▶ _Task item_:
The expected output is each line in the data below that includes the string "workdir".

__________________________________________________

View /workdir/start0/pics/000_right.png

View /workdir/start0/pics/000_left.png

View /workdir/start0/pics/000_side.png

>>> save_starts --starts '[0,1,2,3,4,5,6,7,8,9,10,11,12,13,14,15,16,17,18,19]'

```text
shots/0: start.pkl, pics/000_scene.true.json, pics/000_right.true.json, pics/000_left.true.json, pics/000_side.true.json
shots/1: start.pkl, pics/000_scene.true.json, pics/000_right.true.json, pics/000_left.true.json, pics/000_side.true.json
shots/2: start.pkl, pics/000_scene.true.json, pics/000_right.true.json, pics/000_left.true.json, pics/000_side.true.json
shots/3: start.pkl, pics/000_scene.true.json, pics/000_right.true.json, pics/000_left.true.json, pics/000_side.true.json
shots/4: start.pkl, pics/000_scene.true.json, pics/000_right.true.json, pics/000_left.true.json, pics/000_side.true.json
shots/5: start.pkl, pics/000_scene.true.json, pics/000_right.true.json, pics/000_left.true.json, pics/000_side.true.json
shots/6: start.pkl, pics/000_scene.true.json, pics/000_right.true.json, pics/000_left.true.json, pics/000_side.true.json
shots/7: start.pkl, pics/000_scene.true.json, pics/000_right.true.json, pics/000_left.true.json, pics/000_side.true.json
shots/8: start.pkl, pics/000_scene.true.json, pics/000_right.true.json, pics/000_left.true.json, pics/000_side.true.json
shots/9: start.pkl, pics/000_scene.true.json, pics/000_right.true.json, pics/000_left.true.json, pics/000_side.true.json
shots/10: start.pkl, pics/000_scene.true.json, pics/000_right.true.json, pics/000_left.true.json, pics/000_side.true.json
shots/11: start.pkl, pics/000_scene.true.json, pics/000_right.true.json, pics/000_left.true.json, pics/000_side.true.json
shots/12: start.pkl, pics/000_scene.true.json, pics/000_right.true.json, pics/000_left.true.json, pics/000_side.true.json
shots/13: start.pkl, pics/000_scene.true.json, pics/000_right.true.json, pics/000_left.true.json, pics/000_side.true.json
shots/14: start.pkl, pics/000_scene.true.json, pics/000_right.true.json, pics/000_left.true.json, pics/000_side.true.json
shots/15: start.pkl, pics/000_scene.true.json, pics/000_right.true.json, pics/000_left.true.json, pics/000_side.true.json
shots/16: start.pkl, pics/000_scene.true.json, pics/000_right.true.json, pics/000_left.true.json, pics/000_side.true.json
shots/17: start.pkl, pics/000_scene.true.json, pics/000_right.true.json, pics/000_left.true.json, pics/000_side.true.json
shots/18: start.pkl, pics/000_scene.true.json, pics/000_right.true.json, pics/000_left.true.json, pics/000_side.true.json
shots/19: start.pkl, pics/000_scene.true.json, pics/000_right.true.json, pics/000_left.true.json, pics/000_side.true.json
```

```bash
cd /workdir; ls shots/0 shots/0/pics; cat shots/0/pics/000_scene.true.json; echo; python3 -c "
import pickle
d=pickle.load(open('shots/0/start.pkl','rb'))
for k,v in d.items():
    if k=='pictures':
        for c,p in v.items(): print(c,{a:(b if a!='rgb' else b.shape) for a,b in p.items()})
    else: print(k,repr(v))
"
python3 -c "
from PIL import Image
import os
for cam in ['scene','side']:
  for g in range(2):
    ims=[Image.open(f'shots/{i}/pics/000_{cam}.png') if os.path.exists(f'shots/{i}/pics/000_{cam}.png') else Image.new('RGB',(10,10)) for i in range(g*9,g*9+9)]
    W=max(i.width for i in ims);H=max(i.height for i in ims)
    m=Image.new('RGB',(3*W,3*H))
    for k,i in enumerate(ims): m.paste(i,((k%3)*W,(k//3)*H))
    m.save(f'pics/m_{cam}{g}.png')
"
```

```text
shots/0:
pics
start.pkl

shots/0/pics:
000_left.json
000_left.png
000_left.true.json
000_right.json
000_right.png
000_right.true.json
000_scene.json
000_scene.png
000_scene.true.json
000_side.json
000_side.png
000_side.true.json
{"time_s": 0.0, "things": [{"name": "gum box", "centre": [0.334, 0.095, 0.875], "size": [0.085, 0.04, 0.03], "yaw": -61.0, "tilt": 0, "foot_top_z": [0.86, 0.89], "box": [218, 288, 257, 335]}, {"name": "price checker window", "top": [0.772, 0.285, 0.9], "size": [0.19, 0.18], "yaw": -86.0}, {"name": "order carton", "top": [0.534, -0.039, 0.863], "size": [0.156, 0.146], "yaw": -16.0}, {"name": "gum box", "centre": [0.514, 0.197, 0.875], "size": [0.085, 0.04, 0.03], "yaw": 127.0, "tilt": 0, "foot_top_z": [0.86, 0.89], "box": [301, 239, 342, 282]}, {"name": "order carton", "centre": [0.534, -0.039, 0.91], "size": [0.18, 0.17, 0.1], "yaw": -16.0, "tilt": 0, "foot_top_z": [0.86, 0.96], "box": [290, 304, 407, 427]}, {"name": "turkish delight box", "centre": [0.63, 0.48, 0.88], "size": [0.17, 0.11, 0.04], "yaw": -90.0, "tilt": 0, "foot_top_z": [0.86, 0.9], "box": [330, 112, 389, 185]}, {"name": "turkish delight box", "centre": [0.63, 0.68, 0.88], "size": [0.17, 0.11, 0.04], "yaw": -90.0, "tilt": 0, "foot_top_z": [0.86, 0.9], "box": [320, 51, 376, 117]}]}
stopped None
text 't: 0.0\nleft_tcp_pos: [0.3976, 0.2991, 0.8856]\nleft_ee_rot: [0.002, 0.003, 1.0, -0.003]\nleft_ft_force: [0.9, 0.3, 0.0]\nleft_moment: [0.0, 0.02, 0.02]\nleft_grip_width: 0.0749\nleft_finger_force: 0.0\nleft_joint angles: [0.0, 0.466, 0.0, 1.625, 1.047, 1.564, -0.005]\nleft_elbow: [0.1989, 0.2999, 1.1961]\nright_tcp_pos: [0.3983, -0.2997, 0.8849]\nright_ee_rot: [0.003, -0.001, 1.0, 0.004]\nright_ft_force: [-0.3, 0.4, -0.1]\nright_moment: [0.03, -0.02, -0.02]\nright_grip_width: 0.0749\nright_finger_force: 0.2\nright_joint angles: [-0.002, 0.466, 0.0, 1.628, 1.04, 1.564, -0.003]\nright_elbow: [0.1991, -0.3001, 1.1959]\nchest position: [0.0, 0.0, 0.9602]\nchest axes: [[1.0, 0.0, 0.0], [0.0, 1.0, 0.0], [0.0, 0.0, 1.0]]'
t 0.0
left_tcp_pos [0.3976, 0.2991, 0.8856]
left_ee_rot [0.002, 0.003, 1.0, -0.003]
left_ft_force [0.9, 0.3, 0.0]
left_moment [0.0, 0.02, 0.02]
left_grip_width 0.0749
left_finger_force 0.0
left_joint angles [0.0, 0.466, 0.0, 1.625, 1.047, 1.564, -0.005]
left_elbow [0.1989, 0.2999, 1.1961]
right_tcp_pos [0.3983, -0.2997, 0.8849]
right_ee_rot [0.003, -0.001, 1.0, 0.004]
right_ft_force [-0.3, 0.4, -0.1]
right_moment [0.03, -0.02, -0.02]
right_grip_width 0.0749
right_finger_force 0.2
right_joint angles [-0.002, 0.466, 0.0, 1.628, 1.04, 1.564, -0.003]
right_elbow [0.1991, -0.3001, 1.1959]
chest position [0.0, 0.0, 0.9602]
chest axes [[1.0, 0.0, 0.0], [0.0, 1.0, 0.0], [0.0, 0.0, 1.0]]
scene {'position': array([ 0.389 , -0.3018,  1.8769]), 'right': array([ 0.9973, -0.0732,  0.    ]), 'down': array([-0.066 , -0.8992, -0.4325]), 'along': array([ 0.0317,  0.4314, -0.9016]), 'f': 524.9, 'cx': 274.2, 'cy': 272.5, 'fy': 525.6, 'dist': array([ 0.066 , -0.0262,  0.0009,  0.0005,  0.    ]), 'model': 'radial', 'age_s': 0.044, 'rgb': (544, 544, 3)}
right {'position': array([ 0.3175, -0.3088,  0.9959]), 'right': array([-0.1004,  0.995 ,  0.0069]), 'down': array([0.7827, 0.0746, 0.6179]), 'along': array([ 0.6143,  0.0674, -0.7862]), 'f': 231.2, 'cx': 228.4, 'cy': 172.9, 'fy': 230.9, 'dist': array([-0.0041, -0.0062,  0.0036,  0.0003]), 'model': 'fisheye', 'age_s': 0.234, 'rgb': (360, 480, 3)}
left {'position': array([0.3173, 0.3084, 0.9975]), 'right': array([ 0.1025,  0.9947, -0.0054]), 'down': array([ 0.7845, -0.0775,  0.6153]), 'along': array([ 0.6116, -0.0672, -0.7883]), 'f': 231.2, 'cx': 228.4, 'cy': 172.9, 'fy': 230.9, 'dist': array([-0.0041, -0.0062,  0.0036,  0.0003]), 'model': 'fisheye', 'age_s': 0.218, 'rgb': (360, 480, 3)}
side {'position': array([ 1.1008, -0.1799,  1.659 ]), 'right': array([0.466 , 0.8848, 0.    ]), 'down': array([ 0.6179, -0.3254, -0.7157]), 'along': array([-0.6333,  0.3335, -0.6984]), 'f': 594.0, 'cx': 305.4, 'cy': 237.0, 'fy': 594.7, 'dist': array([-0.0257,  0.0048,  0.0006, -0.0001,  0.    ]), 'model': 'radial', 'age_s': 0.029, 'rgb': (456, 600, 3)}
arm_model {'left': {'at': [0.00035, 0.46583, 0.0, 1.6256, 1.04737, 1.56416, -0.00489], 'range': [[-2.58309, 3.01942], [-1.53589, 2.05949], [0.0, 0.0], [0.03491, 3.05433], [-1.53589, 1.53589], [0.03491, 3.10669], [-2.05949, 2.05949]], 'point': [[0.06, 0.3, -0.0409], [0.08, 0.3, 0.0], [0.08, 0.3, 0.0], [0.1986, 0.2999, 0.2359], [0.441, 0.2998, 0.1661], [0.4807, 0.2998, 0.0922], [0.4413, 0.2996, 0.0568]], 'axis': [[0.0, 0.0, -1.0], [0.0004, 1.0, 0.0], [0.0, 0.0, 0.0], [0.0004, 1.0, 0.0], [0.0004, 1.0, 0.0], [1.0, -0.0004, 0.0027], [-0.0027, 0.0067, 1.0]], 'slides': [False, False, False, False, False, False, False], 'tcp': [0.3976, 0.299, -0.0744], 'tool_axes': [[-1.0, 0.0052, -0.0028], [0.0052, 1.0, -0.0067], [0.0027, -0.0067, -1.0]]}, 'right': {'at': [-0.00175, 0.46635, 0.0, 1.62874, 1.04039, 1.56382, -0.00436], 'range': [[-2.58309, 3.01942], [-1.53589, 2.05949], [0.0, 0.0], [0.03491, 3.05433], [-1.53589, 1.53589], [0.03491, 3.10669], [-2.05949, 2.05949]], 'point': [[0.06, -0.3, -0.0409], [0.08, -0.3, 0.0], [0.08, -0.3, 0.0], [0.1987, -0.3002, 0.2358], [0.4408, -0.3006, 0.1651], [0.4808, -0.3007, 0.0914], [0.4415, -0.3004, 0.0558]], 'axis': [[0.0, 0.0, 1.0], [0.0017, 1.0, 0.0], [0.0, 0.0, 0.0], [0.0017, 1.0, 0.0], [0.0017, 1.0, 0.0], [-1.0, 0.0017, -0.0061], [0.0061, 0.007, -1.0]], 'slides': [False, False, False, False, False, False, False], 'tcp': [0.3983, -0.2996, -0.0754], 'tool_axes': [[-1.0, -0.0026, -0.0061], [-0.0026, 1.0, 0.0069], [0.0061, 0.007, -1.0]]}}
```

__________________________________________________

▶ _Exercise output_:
View /workdir/start0/pics/000_right.png
View /workdir/start0/pics/000_left.png
View /workdir/start0/pics/000_side.png
cd /workdir; ls shots/0 shots/0/pics; cat shots/0/pics/000_scene.true.json; echo; python3 -c "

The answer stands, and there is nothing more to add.